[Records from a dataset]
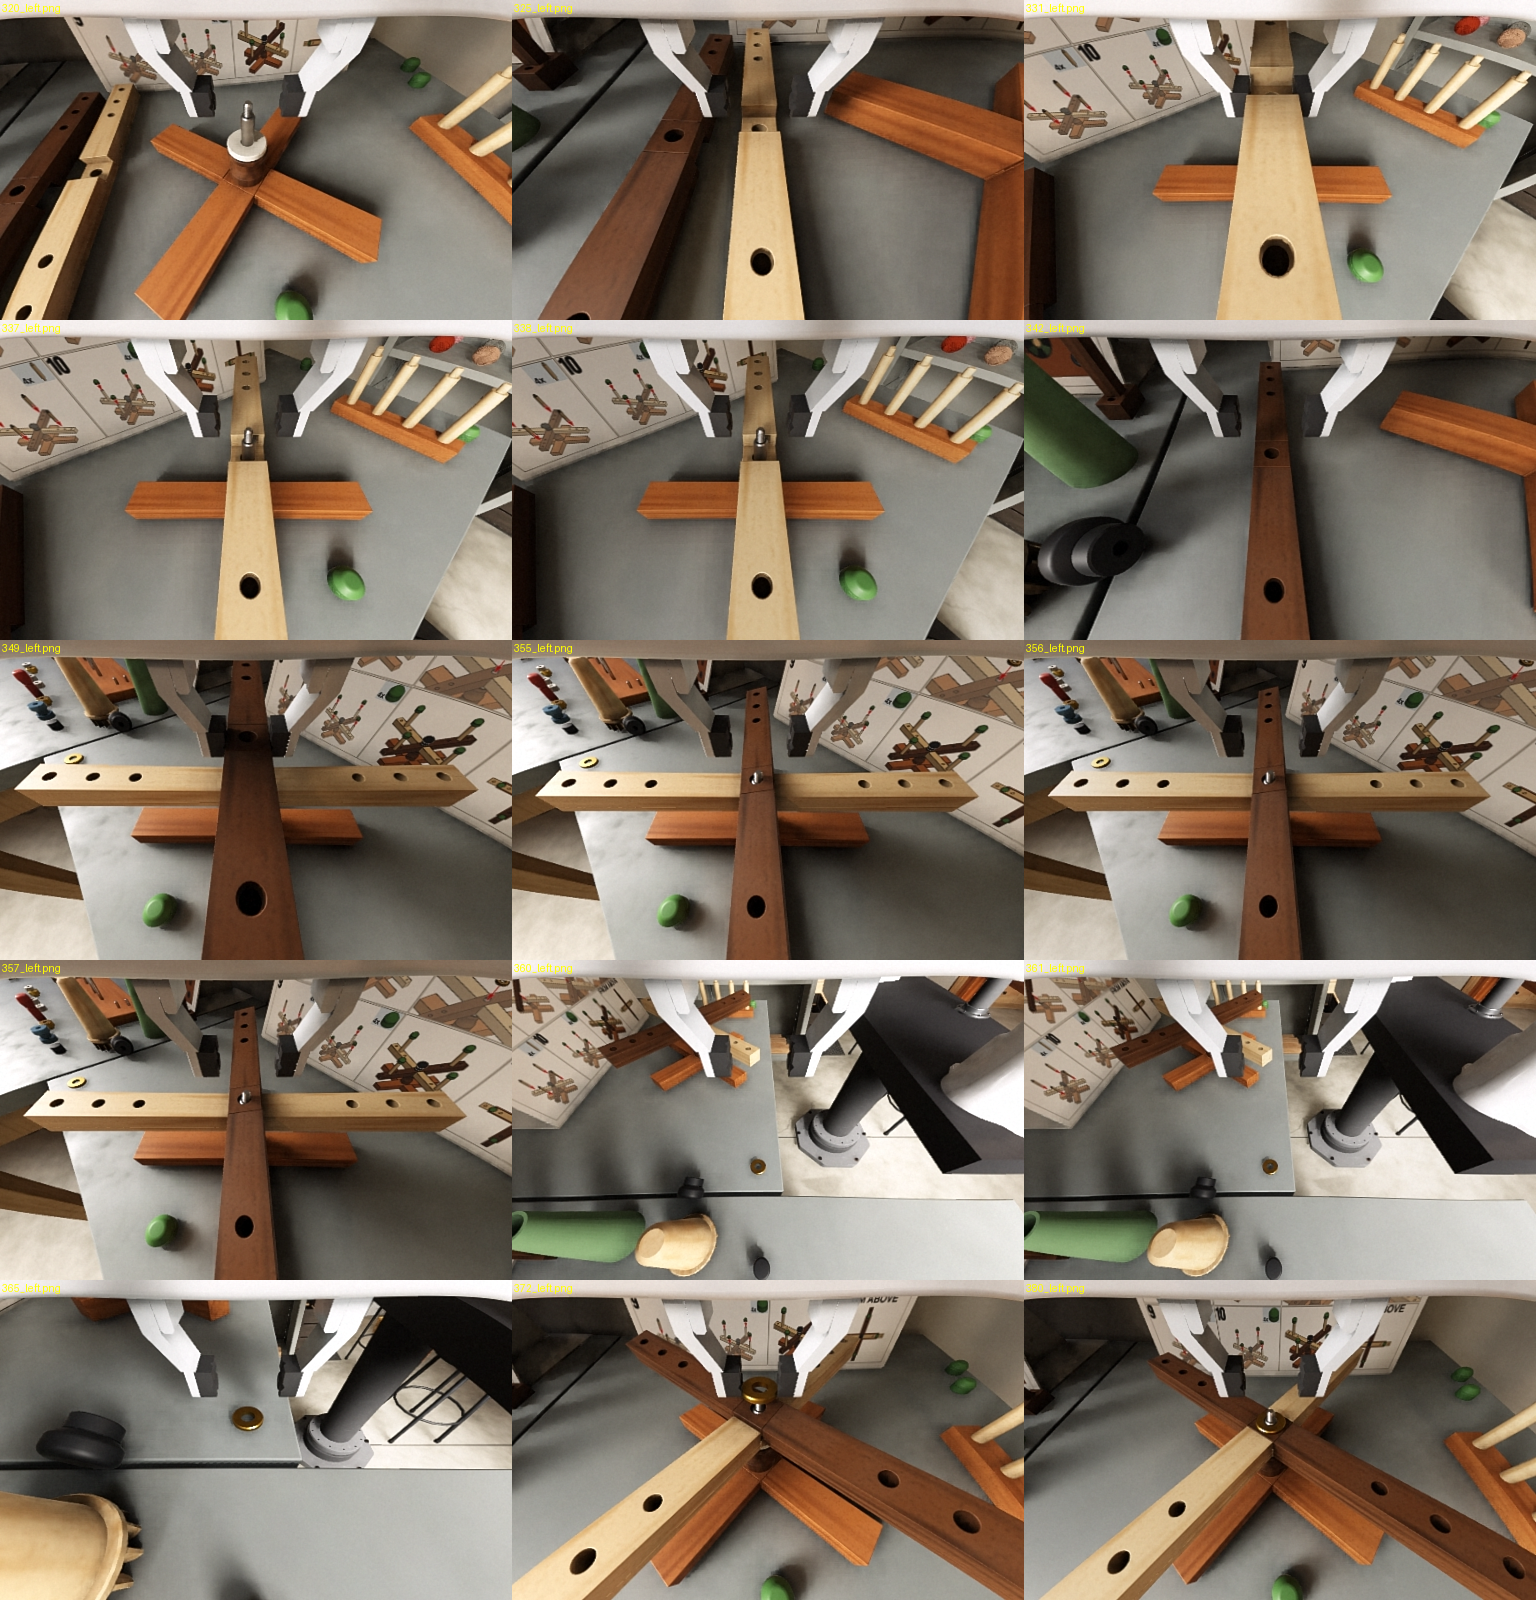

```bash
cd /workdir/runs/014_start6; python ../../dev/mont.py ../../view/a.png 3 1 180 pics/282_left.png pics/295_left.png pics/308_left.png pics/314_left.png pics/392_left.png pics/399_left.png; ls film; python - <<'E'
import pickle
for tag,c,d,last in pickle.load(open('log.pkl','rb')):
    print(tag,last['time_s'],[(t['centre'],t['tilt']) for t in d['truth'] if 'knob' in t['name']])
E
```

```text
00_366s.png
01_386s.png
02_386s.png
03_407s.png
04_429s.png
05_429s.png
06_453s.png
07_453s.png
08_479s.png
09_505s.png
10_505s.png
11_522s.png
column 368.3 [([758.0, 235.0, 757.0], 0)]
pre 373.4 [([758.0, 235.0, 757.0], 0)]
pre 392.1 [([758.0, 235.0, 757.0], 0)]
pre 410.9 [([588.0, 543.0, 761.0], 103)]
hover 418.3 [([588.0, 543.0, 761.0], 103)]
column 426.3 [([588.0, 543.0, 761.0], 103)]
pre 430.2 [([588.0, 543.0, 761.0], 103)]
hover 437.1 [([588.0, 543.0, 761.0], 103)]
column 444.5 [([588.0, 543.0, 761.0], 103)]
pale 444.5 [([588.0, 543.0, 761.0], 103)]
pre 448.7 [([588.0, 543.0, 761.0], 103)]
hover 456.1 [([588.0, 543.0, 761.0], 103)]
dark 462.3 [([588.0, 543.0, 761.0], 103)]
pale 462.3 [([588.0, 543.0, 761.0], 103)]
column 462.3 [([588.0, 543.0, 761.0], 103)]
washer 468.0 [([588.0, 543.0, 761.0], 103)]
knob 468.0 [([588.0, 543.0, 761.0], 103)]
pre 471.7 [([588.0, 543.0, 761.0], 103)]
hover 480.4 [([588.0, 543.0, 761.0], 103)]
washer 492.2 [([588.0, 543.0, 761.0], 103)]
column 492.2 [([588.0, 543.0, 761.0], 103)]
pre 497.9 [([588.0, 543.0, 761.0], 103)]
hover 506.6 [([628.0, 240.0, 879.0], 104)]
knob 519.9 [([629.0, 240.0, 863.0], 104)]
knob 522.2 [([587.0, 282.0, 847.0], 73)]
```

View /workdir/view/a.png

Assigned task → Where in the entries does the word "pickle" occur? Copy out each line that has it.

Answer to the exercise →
import pickle
for tag,c,d,last in pickle.load(open('log.pkl','rb')):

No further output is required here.